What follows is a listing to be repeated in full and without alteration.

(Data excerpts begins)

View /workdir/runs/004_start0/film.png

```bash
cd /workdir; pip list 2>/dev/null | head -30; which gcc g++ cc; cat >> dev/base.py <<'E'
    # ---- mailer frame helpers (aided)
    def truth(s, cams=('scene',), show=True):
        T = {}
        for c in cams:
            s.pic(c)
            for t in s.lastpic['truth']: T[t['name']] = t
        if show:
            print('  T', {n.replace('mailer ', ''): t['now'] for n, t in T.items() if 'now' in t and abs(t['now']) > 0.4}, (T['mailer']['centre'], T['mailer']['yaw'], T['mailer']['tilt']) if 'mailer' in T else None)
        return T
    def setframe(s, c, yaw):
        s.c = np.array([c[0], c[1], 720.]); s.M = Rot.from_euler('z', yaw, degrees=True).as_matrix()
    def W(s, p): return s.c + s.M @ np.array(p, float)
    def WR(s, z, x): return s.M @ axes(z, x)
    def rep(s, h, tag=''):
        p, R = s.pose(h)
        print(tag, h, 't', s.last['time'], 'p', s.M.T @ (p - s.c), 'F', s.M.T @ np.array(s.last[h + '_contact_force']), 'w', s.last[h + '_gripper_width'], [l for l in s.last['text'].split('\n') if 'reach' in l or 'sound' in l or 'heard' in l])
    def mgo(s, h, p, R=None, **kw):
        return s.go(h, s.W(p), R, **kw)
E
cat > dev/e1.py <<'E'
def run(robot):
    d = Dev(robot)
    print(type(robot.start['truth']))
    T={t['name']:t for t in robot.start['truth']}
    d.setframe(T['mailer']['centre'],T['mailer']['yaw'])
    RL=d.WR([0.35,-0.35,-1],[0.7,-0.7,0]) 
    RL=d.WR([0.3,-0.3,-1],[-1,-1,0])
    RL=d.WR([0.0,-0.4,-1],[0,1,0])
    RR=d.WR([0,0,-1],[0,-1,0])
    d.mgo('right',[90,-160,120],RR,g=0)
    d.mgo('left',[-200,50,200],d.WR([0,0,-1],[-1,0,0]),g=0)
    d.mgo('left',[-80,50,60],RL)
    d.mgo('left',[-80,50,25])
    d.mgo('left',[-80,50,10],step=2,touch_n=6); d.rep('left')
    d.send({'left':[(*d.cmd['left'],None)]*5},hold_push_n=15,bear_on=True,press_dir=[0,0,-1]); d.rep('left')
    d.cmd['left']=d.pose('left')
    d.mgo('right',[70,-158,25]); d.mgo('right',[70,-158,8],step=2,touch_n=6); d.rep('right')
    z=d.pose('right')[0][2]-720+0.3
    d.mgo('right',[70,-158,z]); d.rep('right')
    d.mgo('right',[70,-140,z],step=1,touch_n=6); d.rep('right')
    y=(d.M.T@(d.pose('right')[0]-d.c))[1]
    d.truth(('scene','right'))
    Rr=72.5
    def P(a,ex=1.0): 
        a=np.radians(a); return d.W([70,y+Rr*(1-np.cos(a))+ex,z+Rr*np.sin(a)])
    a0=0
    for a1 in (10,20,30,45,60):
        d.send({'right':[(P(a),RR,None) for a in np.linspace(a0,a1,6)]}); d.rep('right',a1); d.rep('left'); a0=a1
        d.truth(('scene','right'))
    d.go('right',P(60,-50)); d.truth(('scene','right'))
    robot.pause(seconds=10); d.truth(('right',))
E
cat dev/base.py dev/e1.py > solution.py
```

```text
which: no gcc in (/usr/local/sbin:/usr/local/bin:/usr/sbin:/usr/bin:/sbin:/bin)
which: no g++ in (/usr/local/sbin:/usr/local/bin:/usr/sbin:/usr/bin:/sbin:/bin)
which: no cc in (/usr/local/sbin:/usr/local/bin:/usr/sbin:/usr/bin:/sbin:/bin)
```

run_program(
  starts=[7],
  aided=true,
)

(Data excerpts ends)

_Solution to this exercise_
View /workdir/runs/004_start0/film.png

```bash
cd /workdir; pip list 2>/dev/null | head -30; which gcc g++ cc; cat >> dev/base.py <<'E'
    # ---- mailer frame helpers (aided)
    def truth(s, cams=('scene',), show=True):
        T = {}
        for c in cams:
            s.pic(c)
            for t in s.lastpic['truth']: T[t['name']] = t
        if show:
            print('  T', {n.replace('mailer ', ''): t['now'] for n, t in T.items() if 'now' in t and abs(t['now']) > 0.4}, (T['mailer']['centre'], T['mailer']['yaw'], T['mailer']['tilt']) if 'mailer' in T else None)
        return T
    def setframe(s, c, yaw):
        s.c = np.array([c[0], c[1], 720.]); s.M = Rot.from_euler('z', yaw, degrees=True).as_matrix()
    def W(s, p): return s.c + s.M @ np.array(p, float)
    def WR(s, z, x): return s.M @ axes(z, x)
    def rep(s, h, tag=''):
        p, R = s.pose(h)
        print(tag, h, 't', s.last['time'], 'p', s.M.T @ (p - s.c), 'F', s.M.T @ np.array(s.last[h + '_contact_force']), 'w', s.last[h + '_gripper_width'], [l for l in s.last['text'].split('\n') if 'reach' in l or 'sound' in l or 'heard' in l])
    def mgo(s, h, p, R=None, **kw):
        return s.go(h, s.W(p), R, **kw)
E
cat > dev/e1.py <<'E'
def run(robot):
    d = Dev(robot)
    print(type(robot.start['truth']))
    T={t['name']:t for t in robot.start['truth']}
    d.setframe(T['mailer']['centre'],T['mailer']['yaw'])
    RL=d.WR([0.35,-0.35,-1],[0.7,-0.7,0]) 
    RL=d.WR([0.3,-0.3,-1],[-1,-1,0])
    RL=d.WR([0.0,-0.4,-1],[0,1,0])
    RR=d.WR([0,0,-1],[0,-1,0])
    d.mgo('right',[90,-160,120],RR,g=0)
    d.mgo('left',[-200,50,200],d.WR([0,0,-1],[-1,0,0]),g=0)
    d.mgo('left',[-80,50,60],RL)
    d.mgo('left',[-80,50,25])
    d.mgo('left',[-80,50,10],step=2,touch_n=6); d.rep('left')
    d.send({'left':[(*d.cmd['left'],None)]*5},hold_push_n=15,bear_on=True,press_dir=[0,0,-1]); d.rep('left')
    d.cmd['left']=d.pose('left')
    d.mgo('right',[70,-158,25]); d.mgo('right',[70,-158,8],step=2,touch_n=6); d.rep('right')
    z=d.pose('right')[0][2]-720+0.3
    d.mgo('right',[70,-158,z]); d.rep('right')
    d.mgo('right',[70,-140,z],step=1,touch_n=6); d.rep('right')
    y=(d.M.T@(d.pose('right')[0]-d.c))[1]
    d.truth(('scene','right'))
    Rr=72.5
    def P(a,ex=1.0): 
        a=np.radians(a); return d.W([70,y+Rr*(1-np.cos(a))+ex,z+Rr*np.sin(a)])
    a0=0
    for a1 in (10,20,30,45,60):
        d.send({'right':[(P(a),RR,None) for a in np.linspace(a0,a1,6)]}); d.rep('right',a1); d.rep('left'); a0=a1
        d.truth(('scene','right'))
    d.go('right',P(60,-50)); d.truth(('scene','right'))
    robot.pause(seconds=10); d.truth(('right',))
E
cat dev/base.py dev/e1.py > solution.py
```

```text
which: no gcc in (/usr/local/sbin:/usr/local/bin:/usr/sbin:/usr/bin:/sbin:/bin)
which: no g++ in (/usr/local/sbin:/usr/local/bin:/usr/sbin:/usr/bin:/sbin:/bin)
which: no cc in (/usr/local/sbin:/usr/local/bin:/usr/sbin:/usr/bin:/sbin:/bin)
```

run_program(
  starts=[7],
  aided=true,
)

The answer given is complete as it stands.